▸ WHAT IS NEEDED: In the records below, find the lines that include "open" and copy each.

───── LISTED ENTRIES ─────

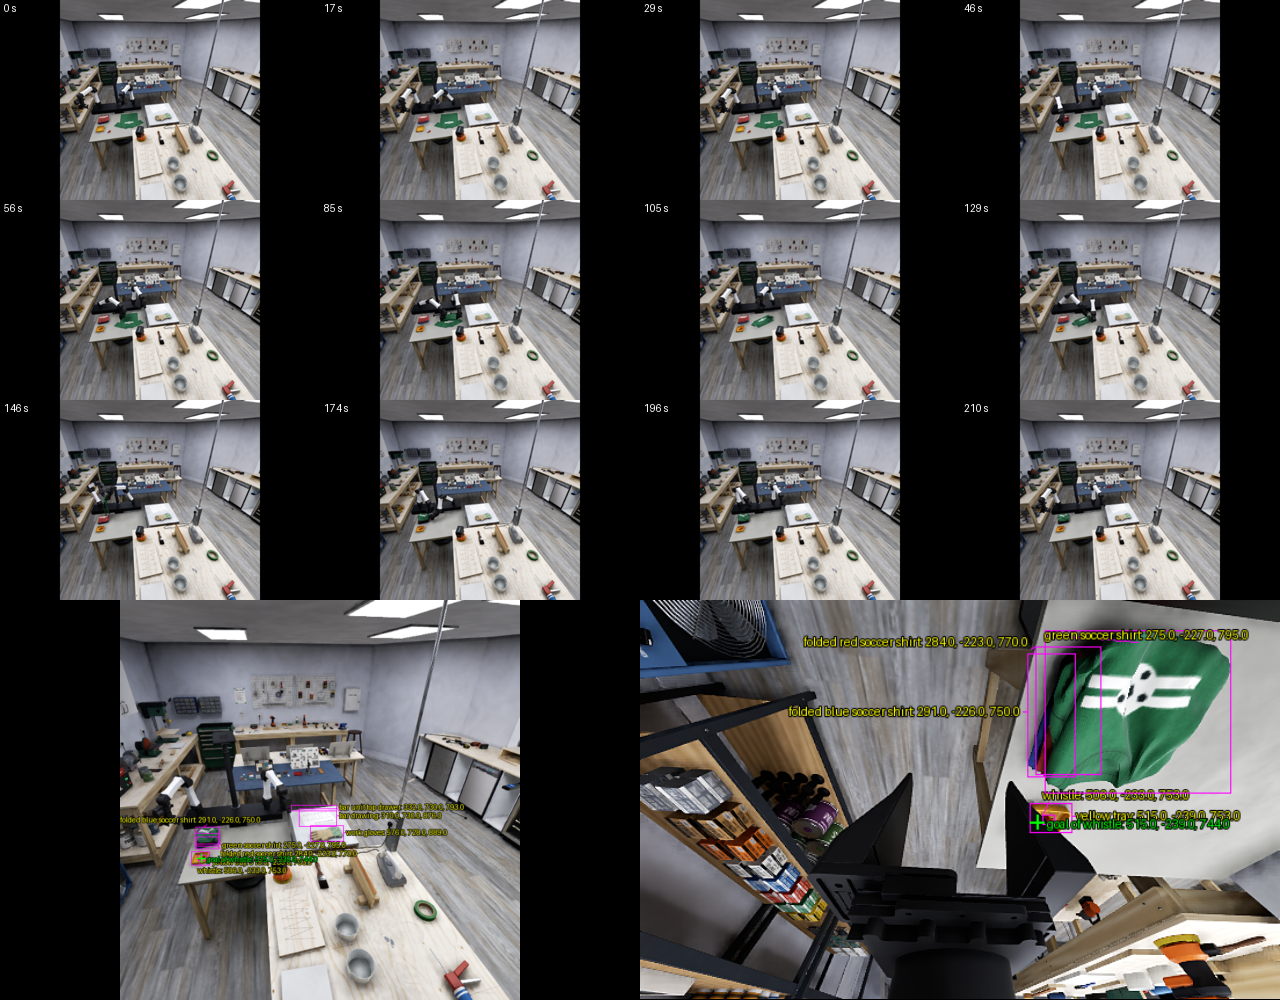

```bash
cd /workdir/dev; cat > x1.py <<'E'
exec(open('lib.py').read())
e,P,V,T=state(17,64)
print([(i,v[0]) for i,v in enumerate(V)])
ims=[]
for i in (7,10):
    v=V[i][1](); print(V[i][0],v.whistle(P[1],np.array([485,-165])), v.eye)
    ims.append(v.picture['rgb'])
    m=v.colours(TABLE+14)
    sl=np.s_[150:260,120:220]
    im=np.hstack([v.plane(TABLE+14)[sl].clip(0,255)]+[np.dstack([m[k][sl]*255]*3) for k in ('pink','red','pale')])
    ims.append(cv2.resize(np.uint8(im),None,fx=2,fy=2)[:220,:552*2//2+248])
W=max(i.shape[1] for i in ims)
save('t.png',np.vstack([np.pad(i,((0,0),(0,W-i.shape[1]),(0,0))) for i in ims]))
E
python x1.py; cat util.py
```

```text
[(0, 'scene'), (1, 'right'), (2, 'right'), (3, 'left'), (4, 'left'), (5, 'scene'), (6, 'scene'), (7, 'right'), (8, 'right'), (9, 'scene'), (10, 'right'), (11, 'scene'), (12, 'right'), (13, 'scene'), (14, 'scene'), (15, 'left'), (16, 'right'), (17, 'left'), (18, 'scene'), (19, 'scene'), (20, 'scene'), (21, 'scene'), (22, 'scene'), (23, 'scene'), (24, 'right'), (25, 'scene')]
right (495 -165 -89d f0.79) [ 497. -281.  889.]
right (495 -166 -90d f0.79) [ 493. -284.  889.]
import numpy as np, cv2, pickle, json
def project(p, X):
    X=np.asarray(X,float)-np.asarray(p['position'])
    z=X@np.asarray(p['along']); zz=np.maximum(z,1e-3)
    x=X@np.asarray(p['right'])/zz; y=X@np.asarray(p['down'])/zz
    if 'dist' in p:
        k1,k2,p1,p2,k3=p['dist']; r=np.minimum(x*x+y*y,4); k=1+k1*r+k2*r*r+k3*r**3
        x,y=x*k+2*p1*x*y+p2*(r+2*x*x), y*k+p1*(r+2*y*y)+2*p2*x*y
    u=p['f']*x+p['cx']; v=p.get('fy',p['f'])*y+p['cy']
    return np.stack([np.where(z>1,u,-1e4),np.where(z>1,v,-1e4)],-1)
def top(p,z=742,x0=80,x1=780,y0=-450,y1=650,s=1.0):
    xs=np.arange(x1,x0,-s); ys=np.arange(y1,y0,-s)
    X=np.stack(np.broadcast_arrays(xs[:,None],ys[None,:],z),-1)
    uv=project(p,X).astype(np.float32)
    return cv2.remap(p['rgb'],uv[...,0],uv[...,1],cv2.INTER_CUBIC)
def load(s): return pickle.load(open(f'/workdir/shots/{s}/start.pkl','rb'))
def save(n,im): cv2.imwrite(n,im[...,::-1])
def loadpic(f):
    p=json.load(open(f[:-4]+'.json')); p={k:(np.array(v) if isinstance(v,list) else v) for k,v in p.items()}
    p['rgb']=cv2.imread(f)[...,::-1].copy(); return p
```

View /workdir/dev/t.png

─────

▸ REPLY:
exec(open('lib.py').read())
def load(s): return pickle.load(open(f'/workdir/shots/{s}/start.pkl','rb'))
    p=json.load(open(f[:-4]+'.json')); p={k:(np.array(v) if isinstance(v,list) else v) for k,v in p.items()}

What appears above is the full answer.